This book should be obligatory reading for all Americans not off the grid. It is the story of how our entertainment lives came to be shaped as they were, haphazardly and for profit. There's no need to question that. Many individuals did their damnedest, and some of their were kind, talented artists. Some weren't. Kisseloff interviews them all. I hope he got a medal for this book. What kind of tenacious TV historian tracks down production assistants from the Lone Ranger's early days and spends hours listening to them talk to eke out one quote that reinforces something that someone else said? Jeff Kisseloff, that's who. I take my hat off to him.
Before the story of the decline of America, there is a funner, better, happier story. Kisseloff didn't start interviewing until after Philo Farnsworth's passing, but he talks to his wife and sister, who were there when Farnsworth was inspired by a field he was plowing to solve one of the great problems dogging his pursuit of television. Philo and others made the television possible, and tweaked it until it was commercially viable. They were young, passionate inventor-types, young writers, young actors. People who would do anything to make four hours of broadcastable TV an evening exclusively for New York, because without the invention of coaxial cable, the broadcasts couldn't leave the region. Early television is where the great stories are. People melting under the studio lights, driving over cables that the president is being broadcast through, filming the fire across the street from the studio (first TV news event), accidentally broadcasting naked ladies, falling over on set. People you've heard of now are perpetually showing up, plucky and scrappy, and being put on television because they would broadcast anything: Coin collections, juggling, etc. The men selling the television sets are a bit slimy, but they get half a chapter. And this is all told in Kisseloff's glib way, excerpting of millions of hours of interviews. Just, wow.
After the war, things get more boring. Television gets corporate. The plucky young people with the ideas are up against, say, Camel, who gets a say in the content of the Camel News Caravan. Alcoa is praised; they came off an environmental and public relations disaster to fund a documentary program and gave the editors free reign as long as they could have their name on something positive for once. The theatre came to television in a big way. Miracle Worker was on TV before it was in the theater? Really? Other plays I can't remember right now and can't find in this 600-page-book, but they were on TV first. But, as TV became more important, without the cultural mandates of, say, the BBC, it became entirely money-driven. Entirely. As soon as something worked, all stations would rush to replicate it. If something didn't work, it was thrown in the garbage, no matter how good or important it was.
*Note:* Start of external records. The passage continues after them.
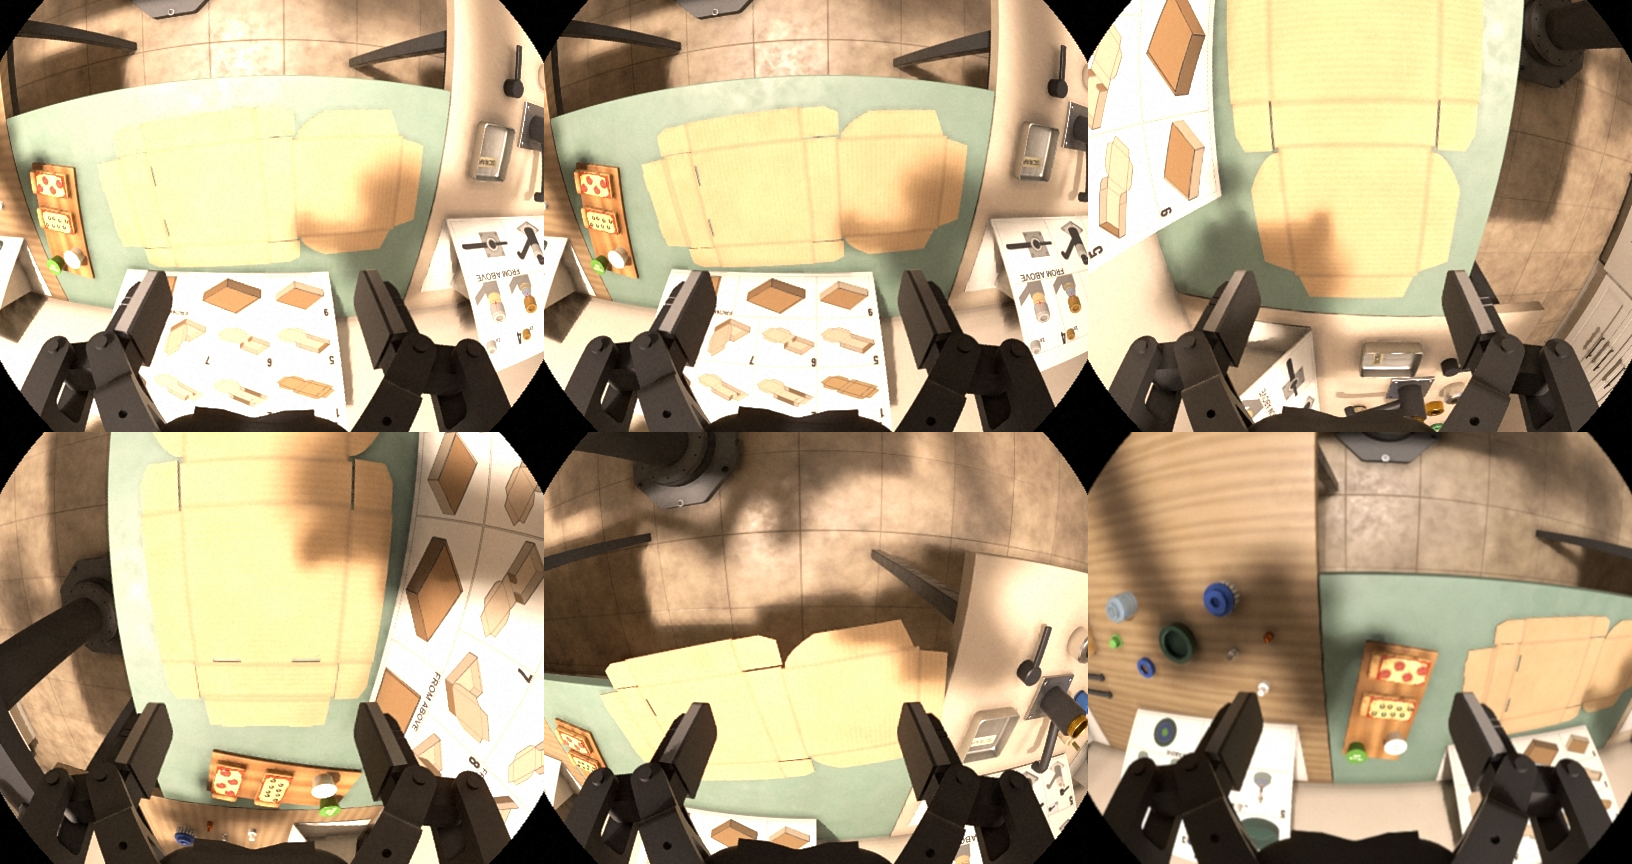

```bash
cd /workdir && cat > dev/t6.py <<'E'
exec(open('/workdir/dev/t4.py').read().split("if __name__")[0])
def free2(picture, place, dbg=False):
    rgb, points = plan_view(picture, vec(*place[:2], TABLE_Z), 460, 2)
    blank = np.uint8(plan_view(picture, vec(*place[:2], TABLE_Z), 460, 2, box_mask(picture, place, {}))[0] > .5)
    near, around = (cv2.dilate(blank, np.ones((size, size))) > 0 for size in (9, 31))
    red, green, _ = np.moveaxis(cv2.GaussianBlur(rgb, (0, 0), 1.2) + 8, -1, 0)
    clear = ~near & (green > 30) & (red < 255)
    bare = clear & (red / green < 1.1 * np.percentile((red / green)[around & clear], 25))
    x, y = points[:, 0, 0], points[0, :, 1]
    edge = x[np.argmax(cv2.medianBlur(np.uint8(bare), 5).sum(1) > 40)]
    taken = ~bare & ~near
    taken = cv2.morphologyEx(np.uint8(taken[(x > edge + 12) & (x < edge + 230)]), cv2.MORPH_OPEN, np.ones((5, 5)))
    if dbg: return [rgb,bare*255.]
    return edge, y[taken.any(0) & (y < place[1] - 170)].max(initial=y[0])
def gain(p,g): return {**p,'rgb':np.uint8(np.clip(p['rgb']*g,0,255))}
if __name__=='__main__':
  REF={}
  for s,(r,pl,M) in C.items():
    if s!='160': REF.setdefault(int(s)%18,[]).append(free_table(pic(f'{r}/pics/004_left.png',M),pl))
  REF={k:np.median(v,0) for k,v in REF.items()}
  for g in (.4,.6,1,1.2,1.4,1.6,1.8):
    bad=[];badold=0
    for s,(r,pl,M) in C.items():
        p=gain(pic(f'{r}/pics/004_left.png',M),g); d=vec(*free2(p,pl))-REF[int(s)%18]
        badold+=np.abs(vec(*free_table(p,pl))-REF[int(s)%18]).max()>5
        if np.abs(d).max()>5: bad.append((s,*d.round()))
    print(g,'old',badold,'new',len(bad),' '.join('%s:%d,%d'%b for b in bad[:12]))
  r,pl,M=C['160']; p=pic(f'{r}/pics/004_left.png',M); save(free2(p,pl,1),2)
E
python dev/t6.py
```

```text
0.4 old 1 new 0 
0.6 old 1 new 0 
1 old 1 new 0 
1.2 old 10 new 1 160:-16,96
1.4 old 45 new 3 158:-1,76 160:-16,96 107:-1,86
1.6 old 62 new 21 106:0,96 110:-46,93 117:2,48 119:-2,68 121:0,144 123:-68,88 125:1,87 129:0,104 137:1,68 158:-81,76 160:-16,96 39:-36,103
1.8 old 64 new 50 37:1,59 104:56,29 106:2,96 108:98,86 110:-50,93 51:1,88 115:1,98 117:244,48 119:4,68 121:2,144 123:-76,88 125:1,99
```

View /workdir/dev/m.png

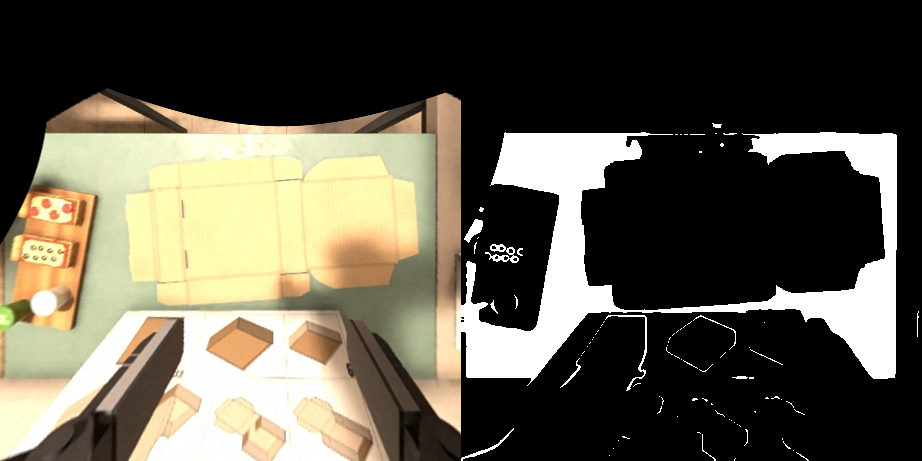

Then there were scandals, and the Vast Wasteland speech. And then we went through another forty years of garbage until some people got together to make an aggregate of watchable shows that aren't too racist, sexist, or plain embarrassing. Which is the other point. Television was entirely controlled by white men. There were women announcing, writing, and doing the same things the men were doing for half the pay, and Kisseloff interviews them, but it's very clear reading this where the money and power were and who was making decisions. And things get bleaker and more formulaic the longer television was around. So we go from comic stories of early television to "Oh my God, these people are terrible." The book gets harder to read. And it is damn long. The only other trouble is that Kisseloff's introductory essays to each chapter are so well done that one wishes he'd just written a standard history instead of going the interview route. And, again, this book is looong. If you don't get past page three hundred, no one will judge you. But, try.